Now, the group mind. German's call it Gestalt. Is this a form of telepathy, or is it empathetic?
Is there any individualism?
Their names, or lack there of. How do they distinguish between each other? Is it by feeling? and if so, is the feeling an individual projects its name?
How do the communicate? Verbally, psychically, pheromonally, or is it something else?
Who do they prey upon? Are the prey sentient?
If so, are they learning to battle back?
What other creatures have evolved, and how do they effect your pack?
Are there males and females in the species, or are they asexual, or do they need a third sex as a catalyst?
How long in Human terms is the gestation of young.
What is their evolution? (Already asked in other posts, but still pertinant.)
What do these creature look like. What is their specific anatomy? How do they move? What is their locomotion? How do they kill? How do they eat? Do they have proprietary protocols within the pack structure?
Where are they on the evolutionary scale in terms of civilization?
What is their biology, and how does it work?
Do they passed on memories build up over time? Do they become smarter and wiser over time? Or do the things passed on become instictual?
Does the offspring retain both parents memories, or just the carrier's? Do they retain all the memories or just some of them?
What is their culture and society? How is it organized? Are there leaders, or bloodlines? Are there fueds? Are there different tribes? If so, what are their differences?
Do they have art, law, writing, building, civilization, etc?
What is their world like? Some worlds, like Mercury for example, one of its days takes two of its years to complete.
What does their world look like?
Thus how is the time measure on this world? What are its seasons.

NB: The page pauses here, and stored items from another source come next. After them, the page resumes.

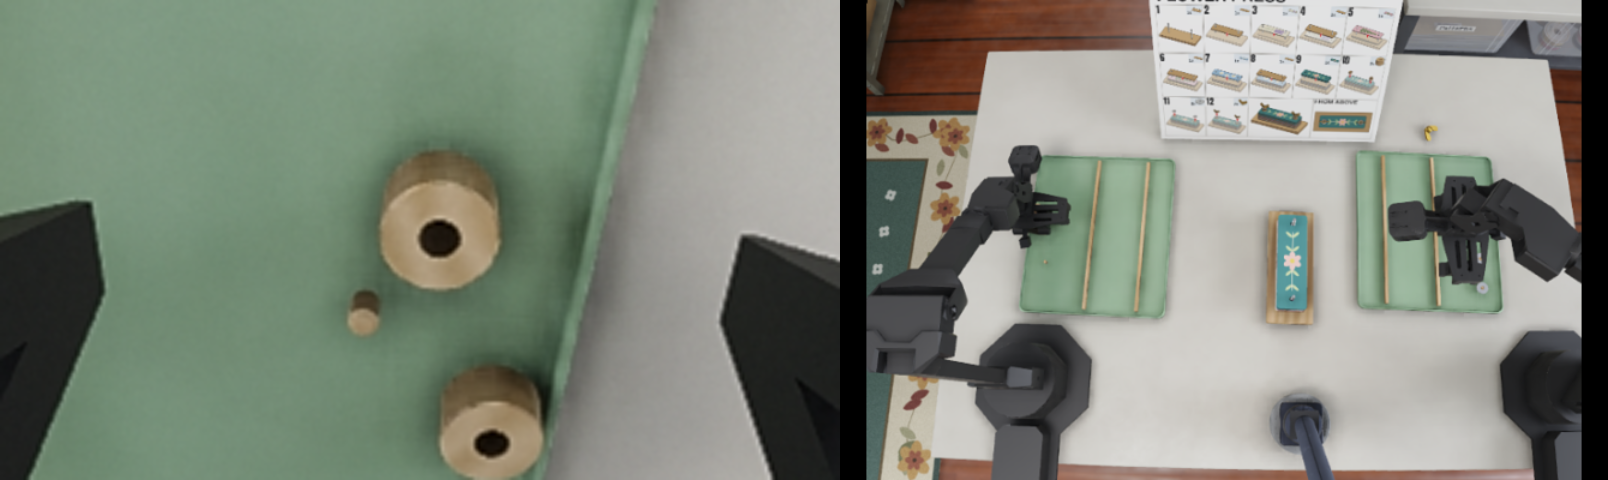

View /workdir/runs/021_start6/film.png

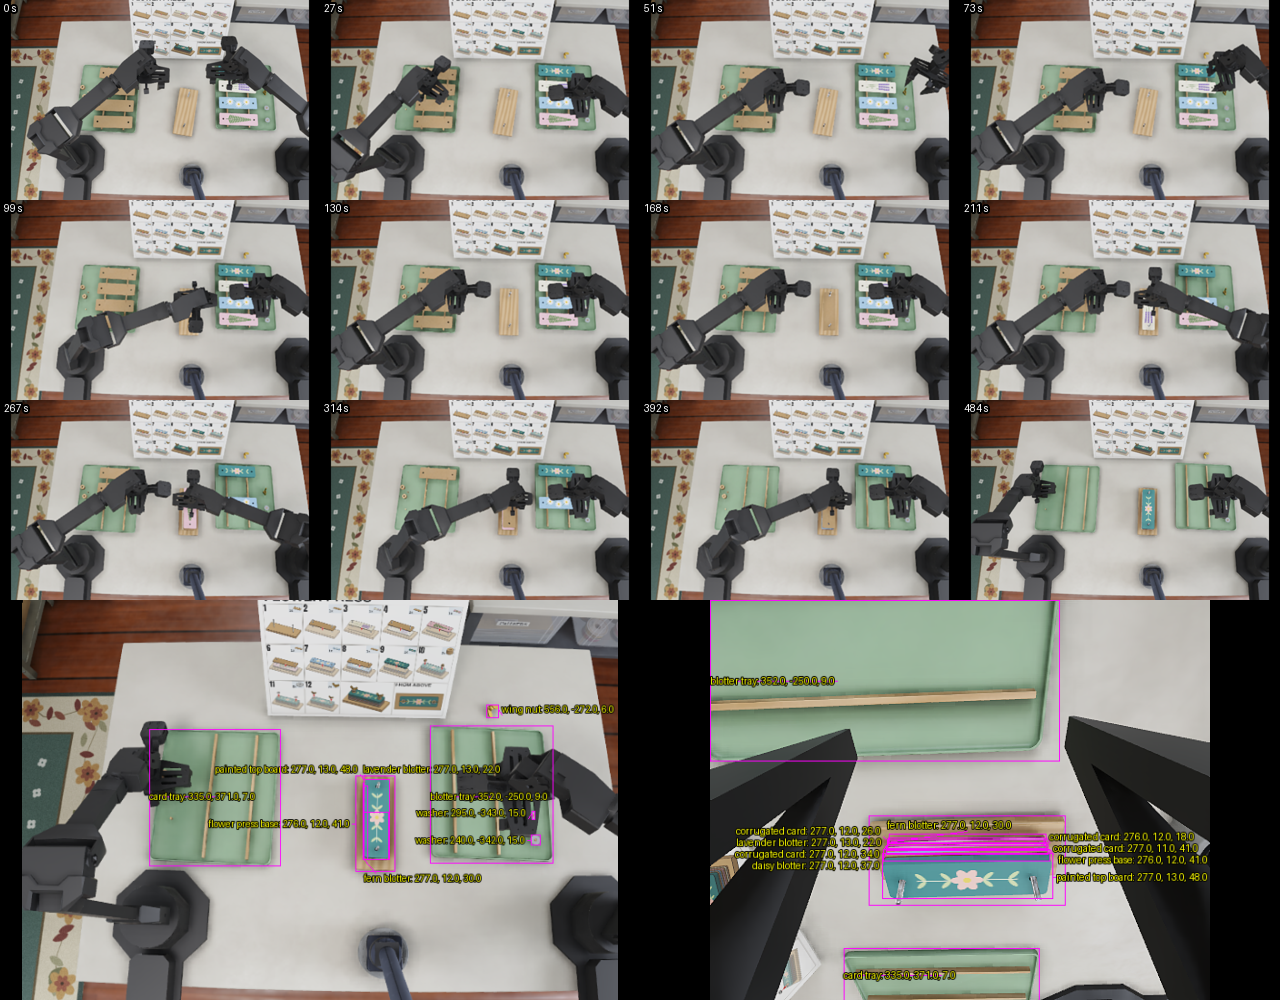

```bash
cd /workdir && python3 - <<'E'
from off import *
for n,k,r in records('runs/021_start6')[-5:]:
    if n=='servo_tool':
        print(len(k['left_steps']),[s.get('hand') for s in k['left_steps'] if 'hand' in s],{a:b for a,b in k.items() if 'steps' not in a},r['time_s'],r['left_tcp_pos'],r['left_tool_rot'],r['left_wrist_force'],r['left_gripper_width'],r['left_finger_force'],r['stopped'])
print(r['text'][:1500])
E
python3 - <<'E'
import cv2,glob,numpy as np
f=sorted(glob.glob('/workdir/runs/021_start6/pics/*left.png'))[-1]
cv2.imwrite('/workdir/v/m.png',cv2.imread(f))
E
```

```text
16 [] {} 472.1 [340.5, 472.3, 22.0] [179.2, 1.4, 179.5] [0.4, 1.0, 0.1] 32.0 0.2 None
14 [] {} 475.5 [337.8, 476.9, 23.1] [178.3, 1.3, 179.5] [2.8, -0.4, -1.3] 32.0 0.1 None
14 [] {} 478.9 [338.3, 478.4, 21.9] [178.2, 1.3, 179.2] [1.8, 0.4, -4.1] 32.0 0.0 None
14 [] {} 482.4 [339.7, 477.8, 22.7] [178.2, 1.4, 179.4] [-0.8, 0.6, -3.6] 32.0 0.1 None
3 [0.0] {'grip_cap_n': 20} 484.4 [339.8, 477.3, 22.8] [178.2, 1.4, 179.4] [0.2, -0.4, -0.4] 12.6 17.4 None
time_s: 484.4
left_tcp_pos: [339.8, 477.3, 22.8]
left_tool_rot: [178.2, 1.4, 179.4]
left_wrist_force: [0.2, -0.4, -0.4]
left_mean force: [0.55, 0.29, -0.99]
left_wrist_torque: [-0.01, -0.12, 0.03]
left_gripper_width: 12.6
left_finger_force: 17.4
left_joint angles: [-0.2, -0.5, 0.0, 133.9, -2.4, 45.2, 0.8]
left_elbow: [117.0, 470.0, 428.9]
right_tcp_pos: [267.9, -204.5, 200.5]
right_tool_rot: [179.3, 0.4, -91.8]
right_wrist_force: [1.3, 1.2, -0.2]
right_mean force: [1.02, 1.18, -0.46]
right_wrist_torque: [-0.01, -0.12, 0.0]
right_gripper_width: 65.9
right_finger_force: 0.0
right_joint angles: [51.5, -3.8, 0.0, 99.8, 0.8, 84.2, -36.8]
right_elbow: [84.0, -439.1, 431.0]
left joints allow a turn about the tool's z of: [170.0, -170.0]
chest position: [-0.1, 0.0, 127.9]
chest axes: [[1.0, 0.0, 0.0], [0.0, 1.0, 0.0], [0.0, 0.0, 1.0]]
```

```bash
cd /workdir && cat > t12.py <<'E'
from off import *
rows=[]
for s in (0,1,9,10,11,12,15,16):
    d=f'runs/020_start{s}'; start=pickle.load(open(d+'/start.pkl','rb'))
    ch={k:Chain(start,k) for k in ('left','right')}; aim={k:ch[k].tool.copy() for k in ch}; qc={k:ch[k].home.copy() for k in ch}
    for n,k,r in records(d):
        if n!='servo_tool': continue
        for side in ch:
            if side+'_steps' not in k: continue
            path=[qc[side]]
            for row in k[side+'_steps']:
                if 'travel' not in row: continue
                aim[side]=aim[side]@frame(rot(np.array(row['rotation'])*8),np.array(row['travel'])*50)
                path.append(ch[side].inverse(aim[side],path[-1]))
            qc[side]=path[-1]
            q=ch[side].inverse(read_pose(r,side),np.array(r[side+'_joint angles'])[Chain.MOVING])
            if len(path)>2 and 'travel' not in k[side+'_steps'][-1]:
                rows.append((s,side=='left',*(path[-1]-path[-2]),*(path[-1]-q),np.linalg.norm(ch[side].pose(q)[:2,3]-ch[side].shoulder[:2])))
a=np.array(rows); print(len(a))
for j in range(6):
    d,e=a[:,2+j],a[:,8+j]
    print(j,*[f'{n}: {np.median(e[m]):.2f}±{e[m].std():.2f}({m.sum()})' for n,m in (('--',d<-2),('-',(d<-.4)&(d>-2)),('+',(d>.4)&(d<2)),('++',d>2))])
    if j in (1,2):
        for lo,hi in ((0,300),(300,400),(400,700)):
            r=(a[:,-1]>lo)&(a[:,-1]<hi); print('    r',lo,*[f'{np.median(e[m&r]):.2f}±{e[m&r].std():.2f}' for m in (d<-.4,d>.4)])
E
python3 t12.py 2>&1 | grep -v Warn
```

What is the goal of the gestalt? To survive and to perpetuate?
What is it's solar system like? How many Suns? How many Moons? How many plantets?
Do they have legends? Prophecies? A genetic memory?
What are their secrets?
What are their stengths and weaknesses?
What do they fear?
What do they love? Do the love at all? Do they hate?
Their planet, though hostile to Humans, does it have any resources that would bring Humanity there to brave that environment.
If there was an individual who separated itself from the pack what would it gain, and why? How could it survive?
Can this species and other alien races (humans, etc.) co-exist? If so, how? What would be the impediments in doing so from both sides?
Is this species a spacefaring people, or are they, as of yet, planet bound.
Do they have special abilities? Do they have magics? Do they have science.
Does their bloodlust rule them or do they rule it?
Can they be kind to each other? Can they be kind to other species?
Can they have relationships, both with others of their own species, as well as interspecies.
Blah, blah, blah!
I could go on, but I hope this is suffient fodder for thought.
Don't give up! Write a cohesive story. I, for one, will read it, and give you the best feedback I can.
WP
[This message has been edited by Warrior Poet (edited August 09, 2004).]